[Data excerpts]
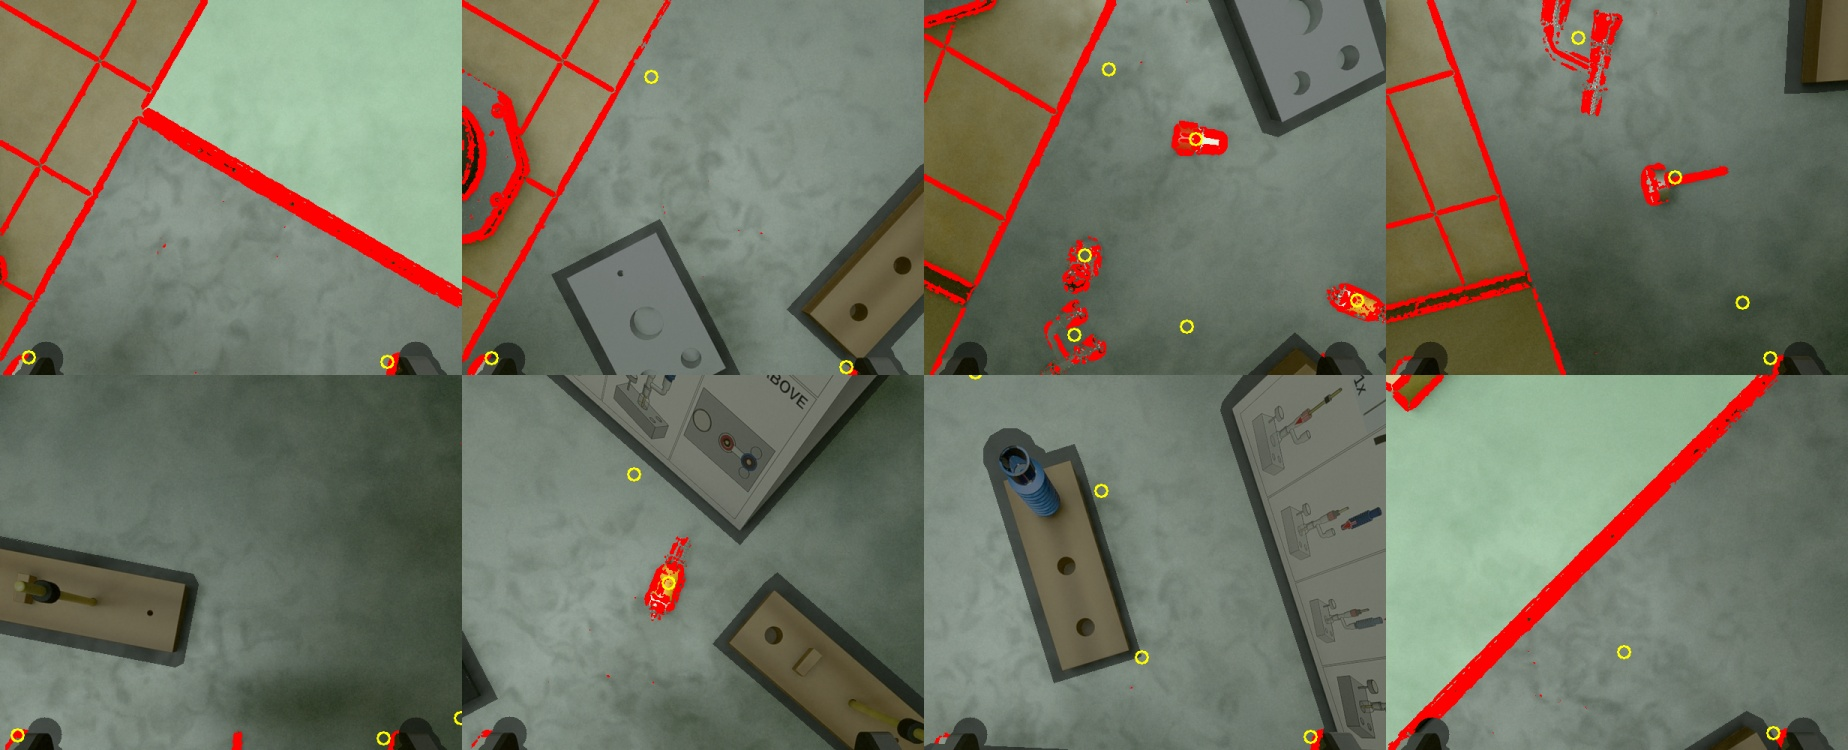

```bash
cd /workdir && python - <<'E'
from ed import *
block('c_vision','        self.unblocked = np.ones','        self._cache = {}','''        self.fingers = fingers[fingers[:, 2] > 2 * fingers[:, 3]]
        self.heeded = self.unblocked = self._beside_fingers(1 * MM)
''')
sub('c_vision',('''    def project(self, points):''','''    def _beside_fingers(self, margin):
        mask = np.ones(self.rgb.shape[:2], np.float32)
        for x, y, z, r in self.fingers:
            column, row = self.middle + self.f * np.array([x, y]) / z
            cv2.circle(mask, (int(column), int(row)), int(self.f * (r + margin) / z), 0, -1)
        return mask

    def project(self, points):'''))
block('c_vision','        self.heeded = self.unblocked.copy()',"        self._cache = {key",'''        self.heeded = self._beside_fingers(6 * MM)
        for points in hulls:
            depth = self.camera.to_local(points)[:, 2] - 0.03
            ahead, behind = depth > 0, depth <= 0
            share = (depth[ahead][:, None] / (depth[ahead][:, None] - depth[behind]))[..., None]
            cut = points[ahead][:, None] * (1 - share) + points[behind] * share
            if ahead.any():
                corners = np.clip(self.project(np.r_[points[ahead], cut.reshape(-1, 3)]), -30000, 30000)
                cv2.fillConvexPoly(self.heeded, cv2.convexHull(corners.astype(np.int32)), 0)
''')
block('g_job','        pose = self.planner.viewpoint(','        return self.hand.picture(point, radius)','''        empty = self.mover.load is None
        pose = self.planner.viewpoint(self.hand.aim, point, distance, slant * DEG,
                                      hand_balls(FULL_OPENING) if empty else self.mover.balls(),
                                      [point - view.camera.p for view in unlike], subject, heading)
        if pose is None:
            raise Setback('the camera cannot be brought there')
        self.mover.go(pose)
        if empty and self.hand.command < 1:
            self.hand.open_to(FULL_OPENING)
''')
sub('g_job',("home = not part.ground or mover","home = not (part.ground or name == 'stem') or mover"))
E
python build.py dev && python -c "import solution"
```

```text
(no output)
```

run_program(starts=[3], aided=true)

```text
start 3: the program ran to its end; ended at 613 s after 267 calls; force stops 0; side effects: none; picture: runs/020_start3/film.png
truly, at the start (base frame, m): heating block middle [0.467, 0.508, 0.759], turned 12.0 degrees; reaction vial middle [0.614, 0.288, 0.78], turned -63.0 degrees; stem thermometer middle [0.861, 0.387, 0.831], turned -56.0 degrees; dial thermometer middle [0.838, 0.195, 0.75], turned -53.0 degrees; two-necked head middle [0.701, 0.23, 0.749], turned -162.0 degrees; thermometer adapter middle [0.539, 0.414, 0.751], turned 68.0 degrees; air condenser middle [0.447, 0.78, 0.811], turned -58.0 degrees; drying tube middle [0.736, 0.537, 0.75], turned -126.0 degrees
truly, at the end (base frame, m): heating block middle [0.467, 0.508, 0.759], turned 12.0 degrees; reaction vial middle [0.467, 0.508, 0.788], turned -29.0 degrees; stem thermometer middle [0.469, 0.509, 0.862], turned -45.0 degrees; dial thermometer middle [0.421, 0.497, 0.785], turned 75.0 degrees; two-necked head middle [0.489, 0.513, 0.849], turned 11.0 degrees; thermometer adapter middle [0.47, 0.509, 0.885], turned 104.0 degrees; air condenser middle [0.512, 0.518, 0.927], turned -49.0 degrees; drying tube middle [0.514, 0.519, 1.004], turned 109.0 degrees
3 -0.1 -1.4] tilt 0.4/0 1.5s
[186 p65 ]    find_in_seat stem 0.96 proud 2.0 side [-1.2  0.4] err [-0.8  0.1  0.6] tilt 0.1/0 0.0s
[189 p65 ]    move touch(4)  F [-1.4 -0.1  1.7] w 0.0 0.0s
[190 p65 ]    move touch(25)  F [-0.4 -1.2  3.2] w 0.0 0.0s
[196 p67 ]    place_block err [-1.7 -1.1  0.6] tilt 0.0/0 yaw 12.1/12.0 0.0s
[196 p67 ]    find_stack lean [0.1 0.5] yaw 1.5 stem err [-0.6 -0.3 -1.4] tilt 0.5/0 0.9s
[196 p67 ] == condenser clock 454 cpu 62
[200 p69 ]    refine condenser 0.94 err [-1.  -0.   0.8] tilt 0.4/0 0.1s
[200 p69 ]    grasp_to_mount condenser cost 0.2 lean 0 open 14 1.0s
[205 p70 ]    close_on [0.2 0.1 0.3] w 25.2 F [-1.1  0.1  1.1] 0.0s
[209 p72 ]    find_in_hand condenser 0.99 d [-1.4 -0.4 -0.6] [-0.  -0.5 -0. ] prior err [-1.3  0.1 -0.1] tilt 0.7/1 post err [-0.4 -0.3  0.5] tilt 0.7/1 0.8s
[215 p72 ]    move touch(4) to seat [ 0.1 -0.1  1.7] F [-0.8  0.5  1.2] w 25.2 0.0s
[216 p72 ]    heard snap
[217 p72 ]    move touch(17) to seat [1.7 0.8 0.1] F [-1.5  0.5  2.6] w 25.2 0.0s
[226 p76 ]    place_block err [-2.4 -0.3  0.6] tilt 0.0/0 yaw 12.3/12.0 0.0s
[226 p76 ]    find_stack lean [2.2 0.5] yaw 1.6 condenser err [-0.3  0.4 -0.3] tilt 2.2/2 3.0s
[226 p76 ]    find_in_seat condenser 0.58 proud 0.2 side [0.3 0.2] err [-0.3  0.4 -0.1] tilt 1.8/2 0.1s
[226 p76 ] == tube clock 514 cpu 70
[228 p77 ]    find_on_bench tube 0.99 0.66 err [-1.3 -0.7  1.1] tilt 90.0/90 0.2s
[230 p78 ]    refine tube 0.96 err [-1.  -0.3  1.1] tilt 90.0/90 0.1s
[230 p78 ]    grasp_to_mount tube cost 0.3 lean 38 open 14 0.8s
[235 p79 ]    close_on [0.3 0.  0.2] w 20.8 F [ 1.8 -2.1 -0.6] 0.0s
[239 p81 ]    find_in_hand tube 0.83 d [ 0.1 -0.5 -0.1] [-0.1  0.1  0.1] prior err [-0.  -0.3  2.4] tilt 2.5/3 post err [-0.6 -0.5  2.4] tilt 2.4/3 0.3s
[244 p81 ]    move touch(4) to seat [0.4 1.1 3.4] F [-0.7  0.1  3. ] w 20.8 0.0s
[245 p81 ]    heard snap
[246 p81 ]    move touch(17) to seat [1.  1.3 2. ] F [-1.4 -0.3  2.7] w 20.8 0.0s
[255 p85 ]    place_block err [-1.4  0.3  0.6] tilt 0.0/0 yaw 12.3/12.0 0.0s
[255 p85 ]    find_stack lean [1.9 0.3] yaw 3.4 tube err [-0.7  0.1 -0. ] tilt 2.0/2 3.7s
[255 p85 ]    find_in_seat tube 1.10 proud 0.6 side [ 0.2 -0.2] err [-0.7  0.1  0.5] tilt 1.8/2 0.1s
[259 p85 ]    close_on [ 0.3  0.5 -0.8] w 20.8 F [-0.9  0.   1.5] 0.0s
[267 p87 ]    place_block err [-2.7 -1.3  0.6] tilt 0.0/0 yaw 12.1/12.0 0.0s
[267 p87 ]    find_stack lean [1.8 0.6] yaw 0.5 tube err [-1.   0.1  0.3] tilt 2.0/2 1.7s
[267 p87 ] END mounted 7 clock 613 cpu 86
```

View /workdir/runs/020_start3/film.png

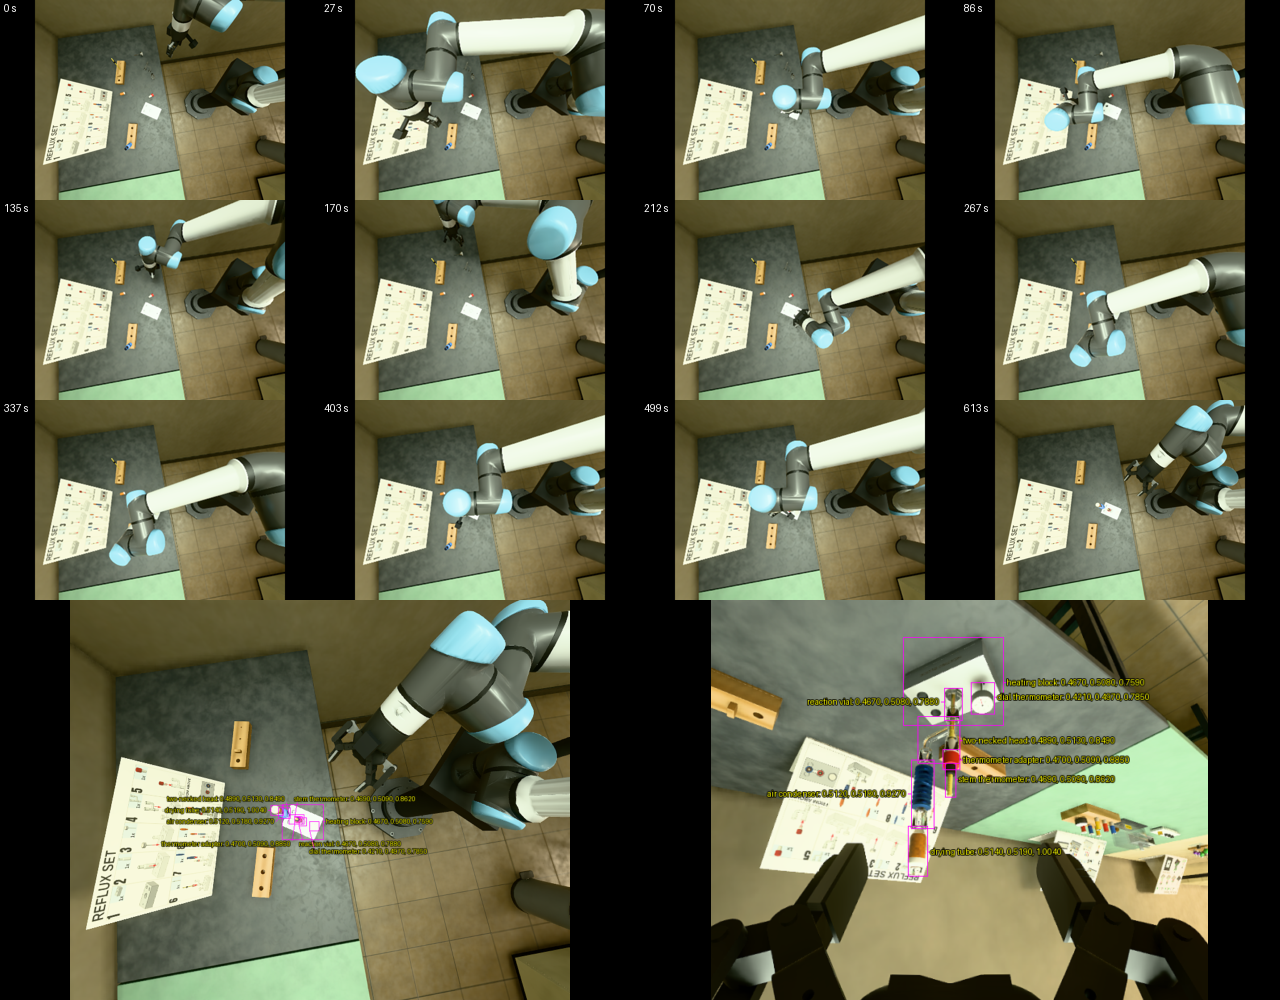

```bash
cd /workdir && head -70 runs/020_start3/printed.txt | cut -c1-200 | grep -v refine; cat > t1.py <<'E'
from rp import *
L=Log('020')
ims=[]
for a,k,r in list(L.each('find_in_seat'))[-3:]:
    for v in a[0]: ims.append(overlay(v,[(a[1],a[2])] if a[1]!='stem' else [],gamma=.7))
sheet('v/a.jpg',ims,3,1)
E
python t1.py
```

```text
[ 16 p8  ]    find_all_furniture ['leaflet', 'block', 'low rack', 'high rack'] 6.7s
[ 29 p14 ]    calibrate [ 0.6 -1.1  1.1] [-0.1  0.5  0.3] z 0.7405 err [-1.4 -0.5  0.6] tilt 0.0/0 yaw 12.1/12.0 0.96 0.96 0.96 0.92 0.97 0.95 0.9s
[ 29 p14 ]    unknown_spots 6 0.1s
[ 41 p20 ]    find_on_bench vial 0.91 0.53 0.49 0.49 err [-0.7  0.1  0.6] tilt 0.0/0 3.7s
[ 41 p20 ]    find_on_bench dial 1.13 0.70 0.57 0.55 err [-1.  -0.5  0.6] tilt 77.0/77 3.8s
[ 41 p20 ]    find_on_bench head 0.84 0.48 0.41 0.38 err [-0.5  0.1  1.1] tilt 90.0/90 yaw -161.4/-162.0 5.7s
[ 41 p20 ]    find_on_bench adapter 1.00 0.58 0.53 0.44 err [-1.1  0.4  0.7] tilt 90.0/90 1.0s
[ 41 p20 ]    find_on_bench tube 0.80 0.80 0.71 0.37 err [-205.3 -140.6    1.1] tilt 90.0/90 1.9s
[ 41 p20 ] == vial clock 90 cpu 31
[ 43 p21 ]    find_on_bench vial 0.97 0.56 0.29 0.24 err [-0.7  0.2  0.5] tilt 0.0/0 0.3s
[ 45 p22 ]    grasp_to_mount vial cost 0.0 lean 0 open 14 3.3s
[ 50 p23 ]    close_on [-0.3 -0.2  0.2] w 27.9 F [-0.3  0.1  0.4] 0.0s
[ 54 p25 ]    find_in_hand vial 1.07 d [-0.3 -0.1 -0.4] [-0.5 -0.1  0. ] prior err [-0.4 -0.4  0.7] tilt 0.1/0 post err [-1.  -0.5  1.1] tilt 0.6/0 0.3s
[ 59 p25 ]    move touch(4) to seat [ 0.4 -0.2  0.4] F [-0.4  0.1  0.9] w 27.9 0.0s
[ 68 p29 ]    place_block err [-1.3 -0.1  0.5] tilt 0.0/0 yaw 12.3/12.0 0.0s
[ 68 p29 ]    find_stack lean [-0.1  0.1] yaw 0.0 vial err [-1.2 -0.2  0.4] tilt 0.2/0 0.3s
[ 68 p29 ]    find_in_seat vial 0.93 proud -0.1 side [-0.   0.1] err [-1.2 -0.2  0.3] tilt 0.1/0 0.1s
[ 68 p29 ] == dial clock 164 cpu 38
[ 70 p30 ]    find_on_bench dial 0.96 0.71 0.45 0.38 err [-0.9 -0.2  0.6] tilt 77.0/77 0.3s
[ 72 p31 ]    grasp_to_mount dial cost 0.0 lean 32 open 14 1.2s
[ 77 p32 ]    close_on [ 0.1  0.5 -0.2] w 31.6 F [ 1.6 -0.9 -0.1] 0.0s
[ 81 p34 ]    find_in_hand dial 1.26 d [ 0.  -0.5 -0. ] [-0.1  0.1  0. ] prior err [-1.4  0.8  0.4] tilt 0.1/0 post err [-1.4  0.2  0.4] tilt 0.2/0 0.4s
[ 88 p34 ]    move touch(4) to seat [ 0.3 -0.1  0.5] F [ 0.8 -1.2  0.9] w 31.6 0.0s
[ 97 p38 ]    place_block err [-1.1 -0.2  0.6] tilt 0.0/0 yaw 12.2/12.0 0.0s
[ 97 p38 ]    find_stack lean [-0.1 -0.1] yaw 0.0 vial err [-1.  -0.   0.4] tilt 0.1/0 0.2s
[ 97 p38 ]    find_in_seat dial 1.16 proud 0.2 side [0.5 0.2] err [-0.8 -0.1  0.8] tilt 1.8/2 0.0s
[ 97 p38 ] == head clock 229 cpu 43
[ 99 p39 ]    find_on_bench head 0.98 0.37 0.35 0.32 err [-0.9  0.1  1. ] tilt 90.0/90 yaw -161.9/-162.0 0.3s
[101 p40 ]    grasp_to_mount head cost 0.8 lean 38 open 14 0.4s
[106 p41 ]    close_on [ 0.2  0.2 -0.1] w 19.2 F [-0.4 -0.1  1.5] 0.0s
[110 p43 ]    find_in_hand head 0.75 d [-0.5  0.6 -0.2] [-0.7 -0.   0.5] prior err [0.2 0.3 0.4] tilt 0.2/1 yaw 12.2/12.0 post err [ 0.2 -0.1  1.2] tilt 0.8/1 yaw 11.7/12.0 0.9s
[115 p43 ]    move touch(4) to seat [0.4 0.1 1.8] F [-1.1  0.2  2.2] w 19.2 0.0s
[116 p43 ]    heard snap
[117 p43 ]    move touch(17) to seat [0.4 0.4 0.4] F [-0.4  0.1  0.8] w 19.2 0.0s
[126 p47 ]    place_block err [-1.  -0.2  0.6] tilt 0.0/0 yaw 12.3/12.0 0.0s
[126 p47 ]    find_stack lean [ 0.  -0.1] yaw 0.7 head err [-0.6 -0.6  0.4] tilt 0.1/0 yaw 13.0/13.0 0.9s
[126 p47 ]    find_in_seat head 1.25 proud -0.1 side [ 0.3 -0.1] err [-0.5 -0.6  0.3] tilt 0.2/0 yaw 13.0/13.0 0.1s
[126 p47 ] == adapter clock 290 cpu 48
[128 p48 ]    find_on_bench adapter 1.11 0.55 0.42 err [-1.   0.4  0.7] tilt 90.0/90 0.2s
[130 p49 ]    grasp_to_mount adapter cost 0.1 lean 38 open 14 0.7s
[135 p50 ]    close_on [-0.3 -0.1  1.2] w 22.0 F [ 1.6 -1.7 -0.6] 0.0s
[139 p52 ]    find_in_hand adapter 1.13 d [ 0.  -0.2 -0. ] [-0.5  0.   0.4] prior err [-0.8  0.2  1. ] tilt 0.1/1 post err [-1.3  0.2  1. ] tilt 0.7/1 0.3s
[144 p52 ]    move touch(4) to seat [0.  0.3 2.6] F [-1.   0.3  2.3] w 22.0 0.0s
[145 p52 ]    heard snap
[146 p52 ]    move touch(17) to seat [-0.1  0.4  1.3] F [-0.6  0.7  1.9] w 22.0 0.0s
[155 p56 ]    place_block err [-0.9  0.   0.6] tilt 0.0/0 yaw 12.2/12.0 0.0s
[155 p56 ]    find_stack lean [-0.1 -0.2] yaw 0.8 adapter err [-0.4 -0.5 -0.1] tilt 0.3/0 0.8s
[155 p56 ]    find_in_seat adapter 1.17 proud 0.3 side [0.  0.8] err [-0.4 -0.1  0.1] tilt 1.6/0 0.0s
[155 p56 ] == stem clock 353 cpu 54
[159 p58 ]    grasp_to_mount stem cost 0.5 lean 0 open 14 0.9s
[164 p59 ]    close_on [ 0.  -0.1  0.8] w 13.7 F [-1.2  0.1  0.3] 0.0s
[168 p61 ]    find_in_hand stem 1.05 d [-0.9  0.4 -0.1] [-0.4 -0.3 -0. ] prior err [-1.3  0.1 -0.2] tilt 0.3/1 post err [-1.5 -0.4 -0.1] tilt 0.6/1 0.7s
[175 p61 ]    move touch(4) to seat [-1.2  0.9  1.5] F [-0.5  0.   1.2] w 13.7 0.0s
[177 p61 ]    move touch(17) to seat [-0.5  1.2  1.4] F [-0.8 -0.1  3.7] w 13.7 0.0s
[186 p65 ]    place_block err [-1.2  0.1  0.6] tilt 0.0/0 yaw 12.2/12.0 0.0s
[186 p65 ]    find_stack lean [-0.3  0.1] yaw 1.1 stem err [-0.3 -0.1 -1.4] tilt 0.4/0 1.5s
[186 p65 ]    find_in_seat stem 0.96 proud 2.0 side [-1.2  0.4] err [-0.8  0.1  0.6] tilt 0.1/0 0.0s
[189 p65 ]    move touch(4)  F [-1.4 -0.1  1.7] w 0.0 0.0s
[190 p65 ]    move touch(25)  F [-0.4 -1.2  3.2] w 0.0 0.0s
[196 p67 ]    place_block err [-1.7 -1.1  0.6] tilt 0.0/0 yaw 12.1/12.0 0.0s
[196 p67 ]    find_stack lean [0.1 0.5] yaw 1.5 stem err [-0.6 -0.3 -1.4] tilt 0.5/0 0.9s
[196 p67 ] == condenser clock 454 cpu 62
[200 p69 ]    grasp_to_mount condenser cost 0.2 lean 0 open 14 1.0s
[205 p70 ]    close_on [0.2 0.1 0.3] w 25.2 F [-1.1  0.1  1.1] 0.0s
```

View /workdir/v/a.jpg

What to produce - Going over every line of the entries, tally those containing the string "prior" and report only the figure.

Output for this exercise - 7